Modification of exopolysaccharide composition and production by three cyanobacterial isolates under salt stress.

BACKGROUND, AIM, AND SCOPE: Polysaccharides are renewable resources representing an important class of polymeric materials of biotechnological interest, offering a wide variety of potentially useful products to mankind. Exopolysaccharides (EPSs) of microbial origin with a novel functionality, reproducible physico-chemical properties, stable cost and supply, became a better alternative to polysaccharides of algal origin. EPSs are believed to protect bacterial cells from desiccation, heavy metals or other environmental stresses, including hostimmune responses, and to produce biofilms, thus enhancing the cells chances of colonising special ecological niches.
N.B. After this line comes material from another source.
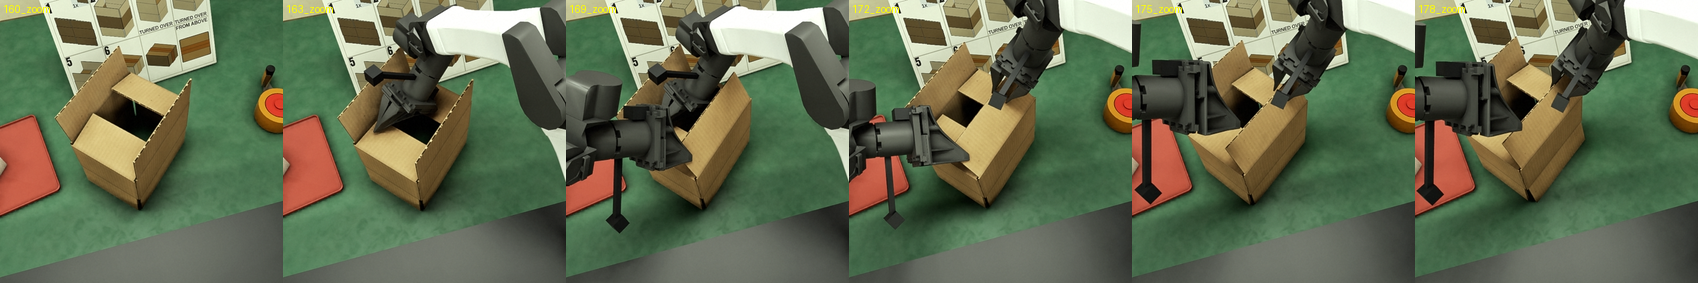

One of the most important stress factor is salt stress for microorganisms. The present investigation is aimed to determine correlation between salt resistance and EPS production by three cyanobacterial isolates (Synechocystis sp. BASO444, Synechocystis sp. BASO507 and Synechocystis sp. BASO511). It is also aimed to investigate the effect of salt concentrations on EPS production by cyanobacteria and effect of salt on monosaccharide composition of EPS.

MATERIALS AND METHODS

Cyanobacterial isolates were identified by 16 S rRNA analysis. Its salt (NaCl) tolerance and association with exopolysaccharides (EPSs) production in three cyanobacterial isolates were investigated. Also, EPS was analysed by HPLC for monomer characterization.

RESULTS

Increased EPS production was associated with NaCl tolerance. The most tolerant isolate, Synechocystis sp. BASO444, secreted the most EPS (500 mg/L). EPS production by Synechocystis sp. BASO444, Synechocystis sp. BASO507 and Synechocystis sp. BASO511 was investigated following exposure to 0.2 and 0.4 M NaCl. Also, flasks containing medium without NaCl were inoculated in the same manner to serve as controls. The monosaccharide compositions of EPS produced by the three isolates following exposure to 0.2 M NaCl were analysed by HPLC. Control EPS of BASO444 was composed of glucose (97%) and galacturonic acid (3%). The composition of BASO511 (control) was glucose (95%), xylose (4.80%), arabinose (0.13%), glucuronic acid (0.03%) and galacturonic acid (0.04%). However, the composition of BASO507 (control) was glucose (0.98%), xylose (98.00%), arabinose (1.00%), glucuronic acid (0.01%) and galacturonic acid (0.01%). In the presence of 0.2 M NaCl, EPS compositions and ratios of three cyanobacterial isolates changed.

DISCUSSION

Although hyperproduction of EPS in response to starvation, antiviral activity, thickening agent and cosmetic industry for product formulations has been reported for cyanobacteria, the effect of NaCl on EPS production in cyanobacteria is not a popular area of study. There are no clear reports correlating EPS production and NaCl tolerance. The gap in the data about the effect of NaCl on cyanobacterial EPS production was filled by this investigation, and the results of our study have important implications in both the industrial and environmental arenas.

CONCLUSIONS

Our results indicate that 1) exposure to elevated concentrations of NaCl affects the composition of EPS produced by Synechocystis sp. BASO444, Synechocystis sp. BASO507 and Synechocystis sp. BASO511, and 2) there is a correlation between NaCl tolerance and EPS production in some cyanobacteria.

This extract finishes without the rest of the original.